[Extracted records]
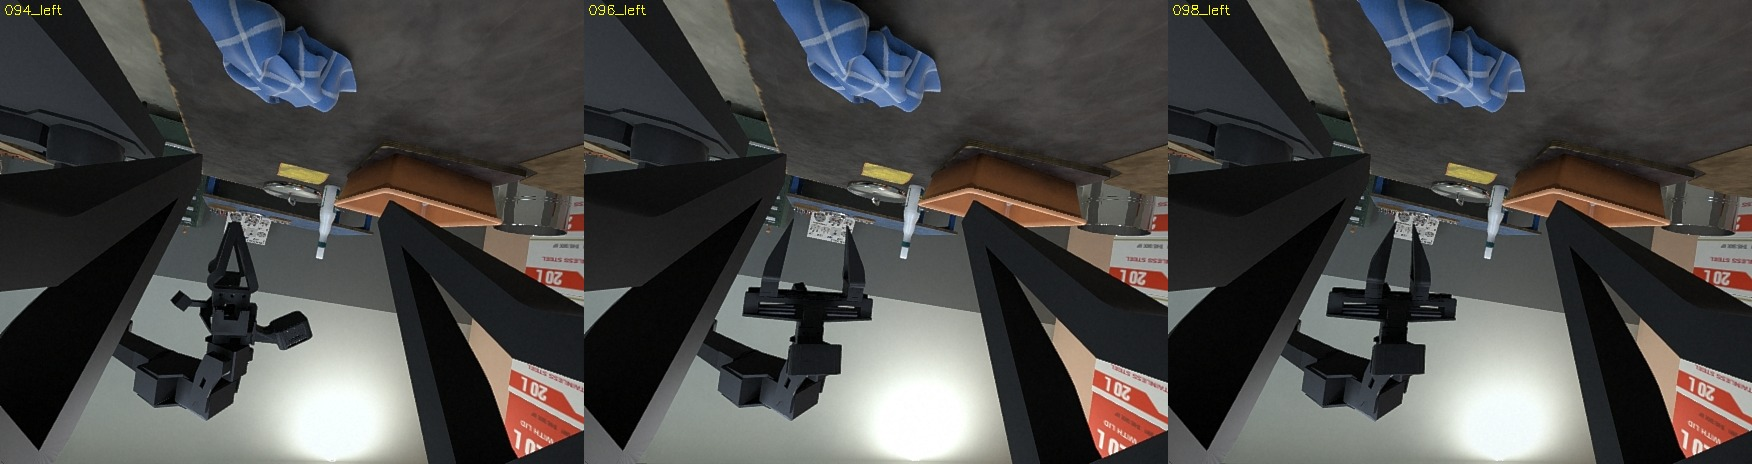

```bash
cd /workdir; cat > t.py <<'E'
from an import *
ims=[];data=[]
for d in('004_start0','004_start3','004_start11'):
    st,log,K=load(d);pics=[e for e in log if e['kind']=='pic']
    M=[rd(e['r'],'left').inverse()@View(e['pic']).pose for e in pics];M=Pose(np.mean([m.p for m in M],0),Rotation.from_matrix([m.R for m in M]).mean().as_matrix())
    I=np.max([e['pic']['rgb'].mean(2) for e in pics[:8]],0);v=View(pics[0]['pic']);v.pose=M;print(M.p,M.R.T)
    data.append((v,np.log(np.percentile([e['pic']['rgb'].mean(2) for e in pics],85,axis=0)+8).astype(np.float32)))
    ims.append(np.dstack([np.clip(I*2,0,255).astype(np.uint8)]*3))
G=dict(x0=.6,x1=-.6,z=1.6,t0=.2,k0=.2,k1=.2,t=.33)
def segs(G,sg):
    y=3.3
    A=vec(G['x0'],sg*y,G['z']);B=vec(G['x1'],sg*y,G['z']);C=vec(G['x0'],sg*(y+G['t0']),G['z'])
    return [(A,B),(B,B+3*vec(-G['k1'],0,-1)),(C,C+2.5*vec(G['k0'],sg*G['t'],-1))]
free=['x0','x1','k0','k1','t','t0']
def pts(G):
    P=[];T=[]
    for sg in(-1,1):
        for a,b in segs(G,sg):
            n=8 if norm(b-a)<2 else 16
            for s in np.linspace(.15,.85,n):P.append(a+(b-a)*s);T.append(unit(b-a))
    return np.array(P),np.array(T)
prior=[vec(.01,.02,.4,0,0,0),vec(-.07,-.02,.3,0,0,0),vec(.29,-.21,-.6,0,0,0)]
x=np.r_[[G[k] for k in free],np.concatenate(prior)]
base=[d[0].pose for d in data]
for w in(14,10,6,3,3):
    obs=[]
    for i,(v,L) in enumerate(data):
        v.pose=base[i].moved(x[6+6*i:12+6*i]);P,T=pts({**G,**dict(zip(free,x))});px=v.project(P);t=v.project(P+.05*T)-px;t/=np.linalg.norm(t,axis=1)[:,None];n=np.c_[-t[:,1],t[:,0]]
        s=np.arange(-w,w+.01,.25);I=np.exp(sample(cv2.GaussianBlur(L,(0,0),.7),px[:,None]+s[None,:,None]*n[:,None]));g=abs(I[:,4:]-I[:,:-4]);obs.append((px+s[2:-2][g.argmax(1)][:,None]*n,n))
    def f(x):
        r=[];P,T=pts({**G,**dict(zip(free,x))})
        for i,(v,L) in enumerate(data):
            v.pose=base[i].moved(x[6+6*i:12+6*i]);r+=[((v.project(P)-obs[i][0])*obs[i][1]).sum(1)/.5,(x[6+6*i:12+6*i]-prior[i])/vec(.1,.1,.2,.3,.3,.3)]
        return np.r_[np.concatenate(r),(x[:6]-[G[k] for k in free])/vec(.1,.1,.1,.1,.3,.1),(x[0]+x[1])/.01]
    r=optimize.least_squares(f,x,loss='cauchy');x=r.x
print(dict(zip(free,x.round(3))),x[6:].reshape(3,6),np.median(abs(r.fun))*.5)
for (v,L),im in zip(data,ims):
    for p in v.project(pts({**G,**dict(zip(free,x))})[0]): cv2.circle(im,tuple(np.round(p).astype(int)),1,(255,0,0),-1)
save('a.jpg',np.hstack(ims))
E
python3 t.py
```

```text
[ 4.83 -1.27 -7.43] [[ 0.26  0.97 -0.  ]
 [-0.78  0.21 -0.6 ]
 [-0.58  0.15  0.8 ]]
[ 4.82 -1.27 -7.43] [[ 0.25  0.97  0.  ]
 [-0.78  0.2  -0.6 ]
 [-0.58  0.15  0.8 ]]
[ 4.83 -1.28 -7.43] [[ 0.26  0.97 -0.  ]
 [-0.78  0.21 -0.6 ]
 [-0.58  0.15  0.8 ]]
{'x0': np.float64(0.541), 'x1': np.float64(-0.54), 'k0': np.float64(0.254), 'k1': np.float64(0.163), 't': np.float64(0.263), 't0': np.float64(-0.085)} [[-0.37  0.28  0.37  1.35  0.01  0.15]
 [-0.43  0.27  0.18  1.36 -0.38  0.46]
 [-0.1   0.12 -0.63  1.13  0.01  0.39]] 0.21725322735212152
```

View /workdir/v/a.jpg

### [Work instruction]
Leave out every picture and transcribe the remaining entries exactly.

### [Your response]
```bash
cd /workdir; cat > t.py <<'E'
from an import *
ims=[];data=[]
for d in('004_start0','004_start3','004_start11'):
    st,log,K=load(d);pics=[e for e in log if e['kind']=='pic']
    M=[rd(e['r'],'left').inverse()@View(e['pic']).pose for e in pics];M=Pose(np.mean([m.p for m in M],0),Rotation.from_matrix([m.R for m in M]).mean().as_matrix())
    I=np.max([e['pic']['rgb'].mean(2) for e in pics[:8]],0);v=View(pics[0]['pic']);v.pose=M;print(M.p,M.R.T)
    data.append((v,np.log(np.percentile([e['pic']['rgb'].mean(2) for e in pics],85,axis=0)+8).astype(np.float32)))
    ims.append(np.dstack([np.clip(I*2,0,255).astype(np.uint8)]*3))
G=dict(x0=.6,x1=-.6,z=1.6,t0=.2,k0=.2,k1=.2,t=.33)
def segs(G,sg):
    y=3.3
    A=vec(G['x0'],sg*y,G['z']);B=vec(G['x1'],sg*y,G['z']);C=vec(G['x0'],sg*(y+G['t0']),G['z'])
    return [(A,B),(B,B+3*vec(-G['k1'],0,-1)),(C,C+2.5*vec(G['k0'],sg*G['t'],-1))]
free=['x0','x1','k0','k1','t','t0']
def pts(G):
    P=[];T=[]
    for sg in(-1,1):
        for a,b in segs(G,sg):
            n=8 if norm(b-a)<2 else 16
            for s in np.linspace(.15,.85,n):P.append(a+(b-a)*s);T.append(unit(b-a))
    return np.array(P),np.array(T)
prior=[vec(.01,.02,.4,0,0,0),vec(-.07,-.02,.3,0,0,0),vec(.29,-.21,-.6,0,0,0)]
x=np.r_[[G[k] for k in free],np.concatenate(prior)]
base=[d[0].pose for d in data]
for w in(14,10,6,3,3):
    obs=[]
    for i,(v,L) in enumerate(data):
        v.pose=base[i].moved(x[6+6*i:12+6*i]);P,T=pts({**G,**dict(zip(free,x))});px=v.project(P);t=v.project(P+.05*T)-px;t/=np.linalg.norm(t,axis=1)[:,None];n=np.c_[-t[:,1],t[:,0]]
        s=np.arange(-w,w+.01,.25);I=np.exp(sample(cv2.GaussianBlur(L,(0,0),.7),px[:,None]+s[None,:,None]*n[:,None]));g=abs(I[:,4:]-I[:,:-4]);obs.append((px+s[2:-2][g.argmax(1)][:,None]*n,n))
    def f(x):
        r=[];P,T=pts({**G,**dict(zip(free,x))})
        for i,(v,L) in enumerate(data):
            v.pose=base[i].moved(x[6+6*i:12+6*i]);r+=[((v.project(P)-obs[i][0])*obs[i][1]).sum(1)/.5,(x[6+6*i:12+6*i]-prior[i])/vec(.1,.1,.2,.3,.3,.3)]
        return np.r_[np.concatenate(r),(x[:6]-[G[k] for k in free])/vec(.1,.1,.1,.1,.3,.1),(x[0]+x[1])/.01]
    r=optimize.least_squares(f,x,loss='cauchy');x=r.x
print(dict(zip(free,x.round(3))),x[6:].reshape(3,6),np.median(abs(r.fun))*.5)
for (v,L),im in zip(data,ims):
    for p in v.project(pts({**G,**dict(zip(free,x))})[0]): cv2.circle(im,tuple(np.round(p).astype(int)),1,(255,0,0),-1)
save('a.jpg',np.hstack(ims))
E
python3 t.py
```

```text
[ 4.83 -1.27 -7.43] [[ 0.26  0.97 -0.  ]
 [-0.78  0.21 -0.6 ]
 [-0.58  0.15  0.8 ]]
[ 4.82 -1.27 -7.43] [[ 0.25  0.97  0.  ]
 [-0.78  0.2  -0.6 ]
 [-0.58  0.15  0.8 ]]
[ 4.83 -1.28 -7.43] [[ 0.26  0.97 -0.  ]
 [-0.78  0.21 -0.6 ]
 [-0.58  0.15  0.8 ]]
{'x0': np.float64(0.541), 'x1': np.float64(-0.54), 'k0': np.float64(0.254), 'k1': np.float64(0.163), 't': np.float64(0.263), 't0': np.float64(-0.085)} [[-0.37  0.28  0.37  1.35  0.01  0.15]
 [-0.43  0.27  0.18  1.36 -0.38  0.46]
 [-0.1   0.12 -0.63  1.13  0.01  0.39]] 0.21725322735212152
```

View /workdir/v/a.jpg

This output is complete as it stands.